Supreme Court of Mississippi, In Banc
Oct 28, 1940
198 So. 293 (Miss. 1940)

Opinion

No. 34217.

October 28, 1940.

1. JUDGMENT.

Where defendant is sued in foreign state and service is attempted on alleged agent of defendant, defendant can challenge jurisdiction by disregarding suit and raising question whether original court had jurisdiction in subsequent action on judgment in state of his residence, or defendant can appeal specially and in limine challenge jurisdiction, and if jurisdictional issue is ruled against him, proceed on merits and on appeal have a review which will involve jurisdictional question.

2. JUDGMENT.

A defendant sued in foreign jurisdiction and appearing specially and trying case on merits, in event jurisdictional issue is ruled against him, is bound by decision of court of foreign state in absence of fraud, and cannot have jurisdictional question reviewed collaterally in courts of his residence or domicile, where judgment is later sought to be propounded there.

3. JUDGMENT.

A Mississippi partnership sued in Louisiana and appearing specially in Louisiana and excepting to jurisdiction and litigating case on merits after adverse ruling on jurisdictional issue, could not have jurisdictional question reviewed collaterally in Mississippi court when judgment was later sought to be enforced there (Act La. No. 179, sec. 1, subds. 4, 12).

4. APPEARANCE.

Special appearances have but little room for operation in Mississippi and none where parties to judgment have voluntarily appeared and litigated issues to a conclusion on the merits.

5. JUDGMENT.

A Louisiana judgment against partnership and members thereof in solido would not be construed to mean that members were jointly and severally liable by Mississippi court when judgment was sought to be enforced there, where record in Louisiana court showed that Louisiana court disavowed any power or purpose to render any judgment against partners as individuals.

APPEAL from the circuit court of Washington county; HON. S.F. DAVIS, Judge.

Ernest Kellner, of Greenville, for appellants and cross-appellees.

In order to sustain the judgment in this case against the appellants, Finklea Brothers Crop Dusting Corporation and the alleged partnership of Finklea Brothers, the Louisiana judgment, being the only evidence thereof in this record, must affirmatively show that the Louisiana court had jurisdiction over their persons.

Woodville v. Pizzati, 119 Miss. 442.

The full faith and credit provision of the constitution applies to the record and proceedings of courts of other states only so far as they have jurisdiction. Whenever there is a want of jurisdiction of either the subject-matter or the parties, the record is not entitled to credit. The constitutional provision does not preclude inquiry into the facts necessary to give jurisdiction to the court rendering the decree.

Hopkins v.

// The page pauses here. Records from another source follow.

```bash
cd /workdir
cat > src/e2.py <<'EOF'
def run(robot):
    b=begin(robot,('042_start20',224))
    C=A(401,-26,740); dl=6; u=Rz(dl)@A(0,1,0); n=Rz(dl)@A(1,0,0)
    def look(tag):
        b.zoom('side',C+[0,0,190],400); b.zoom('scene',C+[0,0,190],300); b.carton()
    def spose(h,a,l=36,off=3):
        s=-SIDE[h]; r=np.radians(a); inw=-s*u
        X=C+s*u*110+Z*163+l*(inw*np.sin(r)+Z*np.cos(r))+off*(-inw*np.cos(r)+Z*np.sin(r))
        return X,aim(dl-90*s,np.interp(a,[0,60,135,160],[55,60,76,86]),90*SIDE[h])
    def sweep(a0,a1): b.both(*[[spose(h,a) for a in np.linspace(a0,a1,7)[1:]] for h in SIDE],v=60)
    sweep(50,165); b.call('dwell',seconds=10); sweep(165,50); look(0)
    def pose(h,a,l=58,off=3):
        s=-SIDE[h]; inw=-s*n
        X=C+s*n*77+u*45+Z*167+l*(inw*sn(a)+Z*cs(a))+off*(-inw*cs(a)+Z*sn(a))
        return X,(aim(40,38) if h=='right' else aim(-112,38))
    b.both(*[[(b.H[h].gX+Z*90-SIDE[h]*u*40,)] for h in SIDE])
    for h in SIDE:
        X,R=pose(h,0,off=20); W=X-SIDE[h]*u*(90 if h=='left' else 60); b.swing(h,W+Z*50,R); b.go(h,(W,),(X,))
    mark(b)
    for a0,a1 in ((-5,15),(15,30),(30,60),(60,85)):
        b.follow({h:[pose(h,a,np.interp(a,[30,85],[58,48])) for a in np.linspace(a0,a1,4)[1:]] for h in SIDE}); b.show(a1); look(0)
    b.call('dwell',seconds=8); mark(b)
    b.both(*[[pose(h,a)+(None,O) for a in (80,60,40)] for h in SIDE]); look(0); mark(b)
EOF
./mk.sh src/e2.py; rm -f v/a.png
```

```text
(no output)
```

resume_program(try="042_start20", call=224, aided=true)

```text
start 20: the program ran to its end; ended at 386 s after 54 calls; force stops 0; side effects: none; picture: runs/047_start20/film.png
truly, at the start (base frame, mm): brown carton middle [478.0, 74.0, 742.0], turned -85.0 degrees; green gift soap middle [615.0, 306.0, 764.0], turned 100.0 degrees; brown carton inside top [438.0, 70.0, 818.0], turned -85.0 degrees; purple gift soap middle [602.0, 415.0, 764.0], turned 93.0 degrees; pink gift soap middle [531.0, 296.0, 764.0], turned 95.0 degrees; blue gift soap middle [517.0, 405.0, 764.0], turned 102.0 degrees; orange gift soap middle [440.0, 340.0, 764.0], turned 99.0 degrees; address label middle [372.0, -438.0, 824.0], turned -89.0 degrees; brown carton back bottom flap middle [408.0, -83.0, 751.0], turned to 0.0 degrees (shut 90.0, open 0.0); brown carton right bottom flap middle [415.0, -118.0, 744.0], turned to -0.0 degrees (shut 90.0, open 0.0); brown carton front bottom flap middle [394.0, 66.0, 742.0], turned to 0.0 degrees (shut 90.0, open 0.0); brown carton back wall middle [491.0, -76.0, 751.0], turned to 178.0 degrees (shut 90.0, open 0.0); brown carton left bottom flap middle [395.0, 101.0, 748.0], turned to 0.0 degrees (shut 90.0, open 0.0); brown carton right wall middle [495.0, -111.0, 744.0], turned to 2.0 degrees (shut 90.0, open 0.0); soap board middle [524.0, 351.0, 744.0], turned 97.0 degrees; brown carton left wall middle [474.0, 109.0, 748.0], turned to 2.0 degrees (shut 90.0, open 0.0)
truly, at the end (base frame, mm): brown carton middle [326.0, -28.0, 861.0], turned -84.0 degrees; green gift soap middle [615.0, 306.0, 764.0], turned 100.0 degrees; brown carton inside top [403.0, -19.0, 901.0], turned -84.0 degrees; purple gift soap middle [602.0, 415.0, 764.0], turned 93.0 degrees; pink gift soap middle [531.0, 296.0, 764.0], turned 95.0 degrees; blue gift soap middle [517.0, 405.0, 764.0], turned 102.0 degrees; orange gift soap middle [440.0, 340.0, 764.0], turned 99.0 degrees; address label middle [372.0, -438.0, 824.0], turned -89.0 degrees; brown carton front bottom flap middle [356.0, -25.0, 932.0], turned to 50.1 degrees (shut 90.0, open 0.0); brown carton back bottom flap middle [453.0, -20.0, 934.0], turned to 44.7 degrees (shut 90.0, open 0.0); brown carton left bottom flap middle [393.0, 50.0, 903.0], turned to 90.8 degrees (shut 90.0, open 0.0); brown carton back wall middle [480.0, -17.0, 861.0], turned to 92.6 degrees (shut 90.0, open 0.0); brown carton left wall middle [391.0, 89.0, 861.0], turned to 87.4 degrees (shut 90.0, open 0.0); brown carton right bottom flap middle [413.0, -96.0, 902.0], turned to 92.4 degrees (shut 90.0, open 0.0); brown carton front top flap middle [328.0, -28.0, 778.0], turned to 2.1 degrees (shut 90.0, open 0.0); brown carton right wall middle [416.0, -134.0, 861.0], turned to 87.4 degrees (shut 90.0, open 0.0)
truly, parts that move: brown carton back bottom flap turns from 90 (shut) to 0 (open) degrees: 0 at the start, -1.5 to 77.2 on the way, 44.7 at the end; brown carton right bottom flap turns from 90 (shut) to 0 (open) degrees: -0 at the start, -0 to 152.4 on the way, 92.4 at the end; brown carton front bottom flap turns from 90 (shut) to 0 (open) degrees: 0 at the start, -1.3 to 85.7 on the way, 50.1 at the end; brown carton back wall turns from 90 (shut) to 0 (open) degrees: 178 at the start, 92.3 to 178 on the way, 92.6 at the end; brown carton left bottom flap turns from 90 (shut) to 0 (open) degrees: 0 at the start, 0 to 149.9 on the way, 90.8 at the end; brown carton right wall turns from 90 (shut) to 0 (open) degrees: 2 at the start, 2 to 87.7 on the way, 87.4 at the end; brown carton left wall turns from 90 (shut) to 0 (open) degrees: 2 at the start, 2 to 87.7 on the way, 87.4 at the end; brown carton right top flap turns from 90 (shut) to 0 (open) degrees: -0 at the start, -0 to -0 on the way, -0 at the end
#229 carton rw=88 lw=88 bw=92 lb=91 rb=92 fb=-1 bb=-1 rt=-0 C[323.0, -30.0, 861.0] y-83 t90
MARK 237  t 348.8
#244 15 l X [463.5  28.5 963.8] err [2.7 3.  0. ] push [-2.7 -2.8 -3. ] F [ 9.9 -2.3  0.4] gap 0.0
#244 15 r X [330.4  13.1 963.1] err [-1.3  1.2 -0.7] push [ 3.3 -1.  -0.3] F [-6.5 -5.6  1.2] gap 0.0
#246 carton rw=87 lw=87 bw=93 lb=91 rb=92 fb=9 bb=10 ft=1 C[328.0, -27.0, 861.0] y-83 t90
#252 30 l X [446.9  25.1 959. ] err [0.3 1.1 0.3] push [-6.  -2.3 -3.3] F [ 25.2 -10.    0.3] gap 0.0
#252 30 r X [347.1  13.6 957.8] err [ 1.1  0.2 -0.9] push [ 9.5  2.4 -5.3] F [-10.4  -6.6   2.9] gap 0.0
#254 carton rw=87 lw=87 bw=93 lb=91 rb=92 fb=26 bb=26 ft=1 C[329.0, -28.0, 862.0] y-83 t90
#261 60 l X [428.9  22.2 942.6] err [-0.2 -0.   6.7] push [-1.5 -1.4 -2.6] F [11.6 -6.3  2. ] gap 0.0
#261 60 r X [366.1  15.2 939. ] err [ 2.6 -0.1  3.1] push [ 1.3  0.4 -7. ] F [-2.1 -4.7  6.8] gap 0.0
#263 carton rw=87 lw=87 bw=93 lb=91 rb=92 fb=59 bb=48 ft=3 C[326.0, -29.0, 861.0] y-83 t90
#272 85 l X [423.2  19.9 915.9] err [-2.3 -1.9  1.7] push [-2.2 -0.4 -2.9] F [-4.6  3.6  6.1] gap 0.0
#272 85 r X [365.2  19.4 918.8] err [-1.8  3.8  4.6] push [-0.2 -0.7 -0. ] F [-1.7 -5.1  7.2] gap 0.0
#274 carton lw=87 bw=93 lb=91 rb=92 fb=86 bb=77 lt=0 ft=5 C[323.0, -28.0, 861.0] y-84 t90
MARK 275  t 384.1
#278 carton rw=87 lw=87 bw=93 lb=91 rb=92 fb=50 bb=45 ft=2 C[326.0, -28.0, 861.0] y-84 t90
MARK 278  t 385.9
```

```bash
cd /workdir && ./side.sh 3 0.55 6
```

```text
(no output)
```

Hopkins, 174 Miss. 643.

It is inconceivable that the judgment sued on in this case, which, by reference to the interlocutory decree, expressly leaves open the question of whether the partnership or the corporation, or either of them, had been served with process, can have any validity against either the partnership or the corporation, and certainly not sufficient validity to sustain the judgment in this case against the appellant corporation and the appellant individuals as an alleged partnership.

Judgments rendered under statutes similar and almost identical with the Louisiana statute under which the judgment was rendered against the alleged partnership in this case have been consistently held by the Supreme Court of the United States to be of no force or effect in suits thereon in another state.

D'Arcy v. Ketchum et al., 11 How. 165; Hall v. Lanning, 91 U.S. 160; Flexner v. Farson, 248 U.S. 289; Aikmann v. Sanderson Porter, 47 So. 600; Victor Cornille DeBlonde v. R.G. Dun Co., 79 So. 855; Bolton v. Rouss, 80 So. 226; Underwood v. Brook Mays Co., 146 So. 503.

The judgment of the Louisiana court sued on in this case is void because: (1) The Louisiana statute under which service of process upon the alleged partnership was sustained violates the due process clause of the Federal Constitution. (2) It affirmatively appears from the judgment sued on that the Louisiana statute under which service of process upon the alleged partnership was sustained was not complied with.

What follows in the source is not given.